Products containing Tea Tree Oil are helpful, as are those containing tea tree’s slightly less intense cousin, Niaouli. Gentian Violet, is a purple dye that’s used as a stain for microscopy - and medically as a bactericide, fungicide, and anthelmintic. Gentian is superb for cleaning the ears. Mullein Oil is an excellent ear product that’s recommended by some holistic veterinarians for basic ear infections. Colloidal Silver is also another option worth considering: a few drops can be applied into the ears daily for about seven to ten days, until some relief is seen.
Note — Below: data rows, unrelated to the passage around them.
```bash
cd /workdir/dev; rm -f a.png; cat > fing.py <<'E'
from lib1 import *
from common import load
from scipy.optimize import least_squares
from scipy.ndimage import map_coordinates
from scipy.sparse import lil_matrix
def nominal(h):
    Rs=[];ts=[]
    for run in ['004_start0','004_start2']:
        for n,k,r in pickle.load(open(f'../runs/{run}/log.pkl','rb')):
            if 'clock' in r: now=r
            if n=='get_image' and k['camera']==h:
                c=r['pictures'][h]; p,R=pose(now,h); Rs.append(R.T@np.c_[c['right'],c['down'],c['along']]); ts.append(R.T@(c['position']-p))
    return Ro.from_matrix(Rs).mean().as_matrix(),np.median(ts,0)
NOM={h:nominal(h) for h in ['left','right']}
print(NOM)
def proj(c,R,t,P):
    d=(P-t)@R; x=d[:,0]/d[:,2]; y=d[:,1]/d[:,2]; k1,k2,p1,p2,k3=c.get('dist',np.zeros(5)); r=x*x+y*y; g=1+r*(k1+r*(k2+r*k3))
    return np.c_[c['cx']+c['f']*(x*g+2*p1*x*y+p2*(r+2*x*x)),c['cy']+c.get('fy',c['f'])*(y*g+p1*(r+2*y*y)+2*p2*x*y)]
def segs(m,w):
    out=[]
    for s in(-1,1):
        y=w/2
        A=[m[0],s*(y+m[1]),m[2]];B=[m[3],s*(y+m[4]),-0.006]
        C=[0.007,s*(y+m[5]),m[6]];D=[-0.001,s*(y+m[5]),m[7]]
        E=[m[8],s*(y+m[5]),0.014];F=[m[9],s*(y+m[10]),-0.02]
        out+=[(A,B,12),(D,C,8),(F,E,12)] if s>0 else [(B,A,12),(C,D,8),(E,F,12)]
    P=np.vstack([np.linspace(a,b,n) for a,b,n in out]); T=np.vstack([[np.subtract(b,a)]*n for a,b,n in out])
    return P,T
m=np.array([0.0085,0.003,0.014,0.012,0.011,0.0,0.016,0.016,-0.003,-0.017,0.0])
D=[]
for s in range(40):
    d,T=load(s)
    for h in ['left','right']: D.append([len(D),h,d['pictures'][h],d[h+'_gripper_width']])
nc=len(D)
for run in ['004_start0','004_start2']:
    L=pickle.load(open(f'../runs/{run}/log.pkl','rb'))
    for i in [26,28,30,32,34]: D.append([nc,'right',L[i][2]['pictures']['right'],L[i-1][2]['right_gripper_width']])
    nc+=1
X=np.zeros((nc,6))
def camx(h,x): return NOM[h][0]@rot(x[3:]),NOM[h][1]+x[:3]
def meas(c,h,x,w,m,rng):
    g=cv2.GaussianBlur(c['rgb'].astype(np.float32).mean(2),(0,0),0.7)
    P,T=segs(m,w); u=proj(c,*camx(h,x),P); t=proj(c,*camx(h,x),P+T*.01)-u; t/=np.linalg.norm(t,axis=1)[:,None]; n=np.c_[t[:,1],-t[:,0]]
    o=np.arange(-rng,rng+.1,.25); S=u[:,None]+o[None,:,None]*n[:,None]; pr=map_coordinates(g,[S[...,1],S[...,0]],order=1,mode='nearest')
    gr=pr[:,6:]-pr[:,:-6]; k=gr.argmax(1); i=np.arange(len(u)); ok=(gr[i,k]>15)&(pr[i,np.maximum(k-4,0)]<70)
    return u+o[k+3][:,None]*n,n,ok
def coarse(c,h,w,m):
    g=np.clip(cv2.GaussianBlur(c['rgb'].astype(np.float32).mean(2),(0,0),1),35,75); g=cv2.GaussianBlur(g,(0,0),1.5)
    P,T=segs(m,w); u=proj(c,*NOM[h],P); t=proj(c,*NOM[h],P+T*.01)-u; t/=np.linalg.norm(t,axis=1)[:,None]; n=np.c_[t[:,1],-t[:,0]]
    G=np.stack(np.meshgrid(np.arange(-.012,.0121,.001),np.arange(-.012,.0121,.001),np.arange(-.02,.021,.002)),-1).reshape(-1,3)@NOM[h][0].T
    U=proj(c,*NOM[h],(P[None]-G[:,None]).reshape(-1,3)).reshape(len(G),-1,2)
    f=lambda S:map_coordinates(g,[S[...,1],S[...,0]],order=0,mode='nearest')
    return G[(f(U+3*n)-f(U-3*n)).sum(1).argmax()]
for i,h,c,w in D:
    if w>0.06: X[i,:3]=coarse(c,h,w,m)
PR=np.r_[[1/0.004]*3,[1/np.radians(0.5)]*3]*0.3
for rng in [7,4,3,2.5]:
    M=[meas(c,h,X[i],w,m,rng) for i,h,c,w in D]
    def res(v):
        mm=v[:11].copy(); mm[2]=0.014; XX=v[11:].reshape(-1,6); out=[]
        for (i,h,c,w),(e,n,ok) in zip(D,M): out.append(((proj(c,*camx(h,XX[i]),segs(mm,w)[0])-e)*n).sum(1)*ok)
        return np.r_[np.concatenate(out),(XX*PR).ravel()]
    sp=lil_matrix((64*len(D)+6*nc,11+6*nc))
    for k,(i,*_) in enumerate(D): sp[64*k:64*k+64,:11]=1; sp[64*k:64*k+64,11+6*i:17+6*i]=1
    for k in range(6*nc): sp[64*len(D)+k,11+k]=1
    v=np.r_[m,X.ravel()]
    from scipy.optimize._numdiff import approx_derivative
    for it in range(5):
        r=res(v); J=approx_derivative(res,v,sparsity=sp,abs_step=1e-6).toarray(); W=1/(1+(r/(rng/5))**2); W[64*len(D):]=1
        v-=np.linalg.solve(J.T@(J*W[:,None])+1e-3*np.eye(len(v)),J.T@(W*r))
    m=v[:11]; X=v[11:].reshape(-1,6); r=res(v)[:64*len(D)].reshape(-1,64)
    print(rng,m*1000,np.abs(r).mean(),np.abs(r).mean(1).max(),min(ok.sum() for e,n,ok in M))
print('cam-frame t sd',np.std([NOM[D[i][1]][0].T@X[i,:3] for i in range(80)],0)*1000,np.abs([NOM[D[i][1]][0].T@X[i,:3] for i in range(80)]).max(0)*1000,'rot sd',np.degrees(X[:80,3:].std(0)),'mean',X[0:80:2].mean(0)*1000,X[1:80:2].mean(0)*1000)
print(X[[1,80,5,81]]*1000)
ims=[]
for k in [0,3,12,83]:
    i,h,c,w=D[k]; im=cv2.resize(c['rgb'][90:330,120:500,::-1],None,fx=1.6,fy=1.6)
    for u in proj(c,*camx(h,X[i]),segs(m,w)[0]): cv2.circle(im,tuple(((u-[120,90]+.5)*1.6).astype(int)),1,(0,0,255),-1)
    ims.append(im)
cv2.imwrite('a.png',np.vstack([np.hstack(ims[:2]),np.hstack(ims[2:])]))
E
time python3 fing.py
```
Pulsatilla is helpful for acute flare-ups with sensitivity and redness, along with a yellowish discharge. Pulsatilla animals like to sit near open windows, hate getting their paws wet and won’t go out in the rain. They also tend to have a very sweet (and slightly needy) disposition.
Hepar Sulph is useful for irritable animals who don’t like to have their inflamed ears touched.
Sulphur is often recommended for long term, stubborn skin conditions and also has some success in ear infection treatment. Excessive scratching or pawing at the ears may be an indicator for sulphur.
Silica is worth considering to help ‘push out’ a foxtail or other foreign object form the ears.
Phosphorus is a good option for those dogs who suffer with cuts or hematomas to the pinna; it’s an excellent remedy for many types of bleeding.
For animals that have a severe, malodorous discharge that causes hair loss around and under the ears, Tellurium is helpful. The ears are extremely sensitive in the Tellurium patient, and the discharge may have a fish-like smell.
Treating ear problems (especially those that are stubborn and persistent) can be a very frustrating exercise. Deep seated infections can take a very long time to truly clear up and in most cases, an ‘attack from all angles’ is necessary. But natural remedies and a truly holistic approach that also considers diet and lifestyle combined with natural remedies, can be pivotal (and more effective than conventional medicine alone) in achieving a lasting cure.
As with any persistent health condition, always consult your veterinarian to be sure that a more serious underlying illness requiring expert medical attention, is not the cause. Always discuss home treatment options with your holistic vet.